By 1926, Western Electric was so enormous that it spun off a separate entity specifically to handle the distribution of electrical supplies and equipment. This new entity was named Graybar, echoing the company's original 1869 name. The new company was immediately the country's leading wholesaler of electrical supplies and equipment, with 59 distributing houses across the US. This building in Detroit was constructed in 1926 by C.F. Haglin & Sons for the Graybar Electric Company. Haglin leased the building to Graybar, who occupied the building well into the 1940s. The building later was used by the Detroit Board of Education as their Audio-Visual Department. In 2000, the building was converted into loft space.

==Description==
The Graybar Electric Company Building is a three-story, brick and concrete, industrial style building, originally constructed to house offices and warehouse space.

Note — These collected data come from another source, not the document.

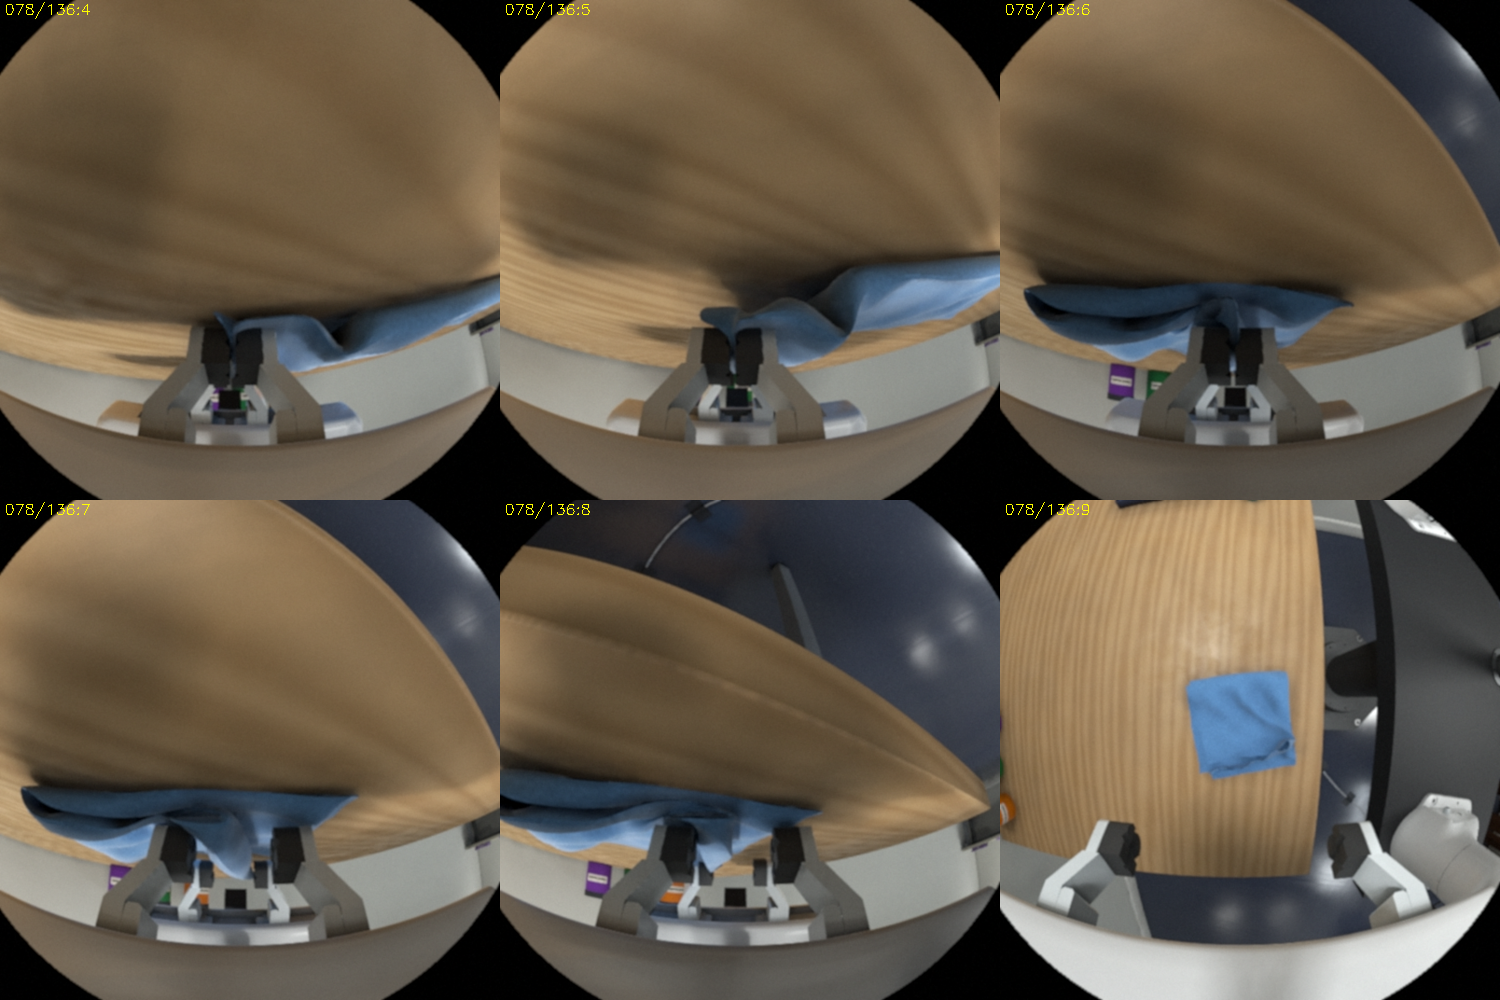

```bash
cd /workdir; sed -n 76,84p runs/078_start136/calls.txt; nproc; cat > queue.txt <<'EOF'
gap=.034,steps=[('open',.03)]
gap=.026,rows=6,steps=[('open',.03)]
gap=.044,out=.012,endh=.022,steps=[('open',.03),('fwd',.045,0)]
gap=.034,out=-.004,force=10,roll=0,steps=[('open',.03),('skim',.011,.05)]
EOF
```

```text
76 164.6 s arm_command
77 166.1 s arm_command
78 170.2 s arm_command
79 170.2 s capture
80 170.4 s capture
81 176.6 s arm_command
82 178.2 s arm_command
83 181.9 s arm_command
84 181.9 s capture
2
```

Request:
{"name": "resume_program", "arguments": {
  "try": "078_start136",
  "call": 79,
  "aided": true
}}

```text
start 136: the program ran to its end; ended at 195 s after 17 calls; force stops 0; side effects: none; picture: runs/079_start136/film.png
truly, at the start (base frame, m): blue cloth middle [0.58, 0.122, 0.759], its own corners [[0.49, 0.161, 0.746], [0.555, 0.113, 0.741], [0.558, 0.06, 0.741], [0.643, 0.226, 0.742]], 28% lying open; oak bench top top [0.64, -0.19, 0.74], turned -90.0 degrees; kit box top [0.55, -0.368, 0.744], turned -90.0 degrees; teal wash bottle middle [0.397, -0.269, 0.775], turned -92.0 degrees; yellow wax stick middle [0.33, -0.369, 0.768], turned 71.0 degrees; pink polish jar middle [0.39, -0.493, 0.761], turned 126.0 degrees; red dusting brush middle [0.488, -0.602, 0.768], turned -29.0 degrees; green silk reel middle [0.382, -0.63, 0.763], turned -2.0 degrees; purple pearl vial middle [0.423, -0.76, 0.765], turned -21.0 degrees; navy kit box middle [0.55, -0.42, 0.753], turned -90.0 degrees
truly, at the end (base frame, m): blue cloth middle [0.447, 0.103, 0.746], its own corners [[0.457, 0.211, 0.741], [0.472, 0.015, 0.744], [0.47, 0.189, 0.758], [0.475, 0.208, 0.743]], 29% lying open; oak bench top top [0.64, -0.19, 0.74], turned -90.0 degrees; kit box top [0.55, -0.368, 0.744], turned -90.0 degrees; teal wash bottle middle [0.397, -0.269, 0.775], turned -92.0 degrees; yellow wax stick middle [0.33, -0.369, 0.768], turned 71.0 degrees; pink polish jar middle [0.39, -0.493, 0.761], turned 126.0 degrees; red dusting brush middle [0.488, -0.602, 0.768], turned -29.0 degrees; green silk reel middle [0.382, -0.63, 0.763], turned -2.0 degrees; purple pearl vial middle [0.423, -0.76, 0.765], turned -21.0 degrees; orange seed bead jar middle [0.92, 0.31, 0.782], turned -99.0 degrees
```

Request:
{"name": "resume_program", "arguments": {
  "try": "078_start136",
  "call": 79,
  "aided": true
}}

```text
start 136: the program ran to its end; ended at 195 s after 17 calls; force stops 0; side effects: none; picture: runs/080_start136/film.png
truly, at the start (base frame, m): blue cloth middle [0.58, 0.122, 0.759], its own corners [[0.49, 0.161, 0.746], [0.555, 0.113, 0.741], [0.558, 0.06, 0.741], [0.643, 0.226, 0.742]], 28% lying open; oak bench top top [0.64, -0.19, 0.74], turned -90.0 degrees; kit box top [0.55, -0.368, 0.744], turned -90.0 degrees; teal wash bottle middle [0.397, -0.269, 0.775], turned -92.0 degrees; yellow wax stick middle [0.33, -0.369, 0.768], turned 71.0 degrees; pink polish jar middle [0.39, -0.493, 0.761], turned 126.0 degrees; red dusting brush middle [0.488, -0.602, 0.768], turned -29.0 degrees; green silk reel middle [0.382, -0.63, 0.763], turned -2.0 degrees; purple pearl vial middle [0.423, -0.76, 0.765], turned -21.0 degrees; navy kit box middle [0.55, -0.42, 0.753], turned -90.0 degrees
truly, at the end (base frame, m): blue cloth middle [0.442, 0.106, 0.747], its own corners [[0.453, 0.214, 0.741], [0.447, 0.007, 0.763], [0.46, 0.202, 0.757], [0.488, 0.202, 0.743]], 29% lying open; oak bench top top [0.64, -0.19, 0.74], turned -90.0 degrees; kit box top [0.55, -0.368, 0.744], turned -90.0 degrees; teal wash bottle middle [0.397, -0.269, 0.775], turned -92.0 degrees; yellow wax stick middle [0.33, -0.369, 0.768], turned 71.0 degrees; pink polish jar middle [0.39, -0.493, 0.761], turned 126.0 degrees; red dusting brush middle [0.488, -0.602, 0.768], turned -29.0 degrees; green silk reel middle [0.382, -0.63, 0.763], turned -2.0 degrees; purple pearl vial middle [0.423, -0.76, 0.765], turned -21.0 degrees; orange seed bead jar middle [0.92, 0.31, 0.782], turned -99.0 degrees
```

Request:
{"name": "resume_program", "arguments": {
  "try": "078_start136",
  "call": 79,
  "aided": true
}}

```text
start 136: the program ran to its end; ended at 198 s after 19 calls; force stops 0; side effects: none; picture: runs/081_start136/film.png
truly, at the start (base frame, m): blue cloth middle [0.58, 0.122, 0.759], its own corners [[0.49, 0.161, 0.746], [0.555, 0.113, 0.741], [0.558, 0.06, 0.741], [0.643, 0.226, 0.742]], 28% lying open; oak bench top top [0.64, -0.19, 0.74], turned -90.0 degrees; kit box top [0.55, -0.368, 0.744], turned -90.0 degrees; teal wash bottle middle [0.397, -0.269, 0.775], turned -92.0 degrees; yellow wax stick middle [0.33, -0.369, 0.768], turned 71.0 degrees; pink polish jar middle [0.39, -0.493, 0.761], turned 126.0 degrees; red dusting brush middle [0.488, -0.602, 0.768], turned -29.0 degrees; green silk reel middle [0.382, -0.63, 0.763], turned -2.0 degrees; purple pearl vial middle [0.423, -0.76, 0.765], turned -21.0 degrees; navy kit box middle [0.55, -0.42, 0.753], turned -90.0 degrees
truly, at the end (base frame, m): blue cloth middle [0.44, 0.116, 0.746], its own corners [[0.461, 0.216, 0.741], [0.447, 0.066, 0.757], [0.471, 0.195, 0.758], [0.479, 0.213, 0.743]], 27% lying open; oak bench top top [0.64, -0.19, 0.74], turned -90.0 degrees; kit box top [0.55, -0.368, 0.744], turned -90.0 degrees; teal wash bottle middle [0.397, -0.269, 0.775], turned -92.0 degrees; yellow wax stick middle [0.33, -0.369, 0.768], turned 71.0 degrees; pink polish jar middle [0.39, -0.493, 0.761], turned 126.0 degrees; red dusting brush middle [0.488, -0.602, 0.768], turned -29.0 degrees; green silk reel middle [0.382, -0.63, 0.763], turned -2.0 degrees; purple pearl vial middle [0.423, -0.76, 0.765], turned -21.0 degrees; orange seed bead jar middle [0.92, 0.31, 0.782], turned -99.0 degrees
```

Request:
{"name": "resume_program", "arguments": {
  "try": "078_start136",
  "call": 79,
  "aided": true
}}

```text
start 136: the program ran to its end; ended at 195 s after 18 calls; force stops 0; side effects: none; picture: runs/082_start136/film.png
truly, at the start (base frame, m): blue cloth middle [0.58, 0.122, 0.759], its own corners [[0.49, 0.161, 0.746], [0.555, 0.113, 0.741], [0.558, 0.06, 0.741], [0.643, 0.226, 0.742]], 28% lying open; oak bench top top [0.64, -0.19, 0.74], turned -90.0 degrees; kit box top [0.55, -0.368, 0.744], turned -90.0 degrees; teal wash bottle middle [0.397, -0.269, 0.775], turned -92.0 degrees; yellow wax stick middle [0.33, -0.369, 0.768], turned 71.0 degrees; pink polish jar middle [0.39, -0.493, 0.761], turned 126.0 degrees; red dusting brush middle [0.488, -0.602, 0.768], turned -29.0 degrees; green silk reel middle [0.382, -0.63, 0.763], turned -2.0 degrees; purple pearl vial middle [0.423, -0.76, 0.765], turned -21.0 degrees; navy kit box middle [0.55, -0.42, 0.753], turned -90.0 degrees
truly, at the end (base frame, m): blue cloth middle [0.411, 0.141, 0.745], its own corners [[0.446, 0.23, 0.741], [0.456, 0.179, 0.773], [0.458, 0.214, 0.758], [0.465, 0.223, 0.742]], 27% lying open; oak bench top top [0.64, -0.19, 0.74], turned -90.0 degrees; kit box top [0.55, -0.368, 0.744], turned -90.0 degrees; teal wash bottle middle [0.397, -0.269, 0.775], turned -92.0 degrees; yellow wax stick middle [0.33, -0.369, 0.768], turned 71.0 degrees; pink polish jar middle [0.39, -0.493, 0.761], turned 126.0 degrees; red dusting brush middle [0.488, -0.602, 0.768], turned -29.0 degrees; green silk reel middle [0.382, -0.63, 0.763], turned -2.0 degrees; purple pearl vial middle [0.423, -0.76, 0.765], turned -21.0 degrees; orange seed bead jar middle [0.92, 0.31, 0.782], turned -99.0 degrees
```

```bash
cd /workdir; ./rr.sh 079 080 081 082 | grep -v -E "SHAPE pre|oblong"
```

The brick front facade is symmetrical, divided into bays by brick piers which rise from a stone string course between the first and second stories. The piers terminate in a stepped parapet, with both parapet and pier tops made from cast stone. The entrance is off center, with garage door openings to one side. Windows on the upper floors are grouped between the piers, with three windows per bay on the inner bays and two windows per bay on the outer bays. Above each outer bay is a cast stone panel bearing a shield.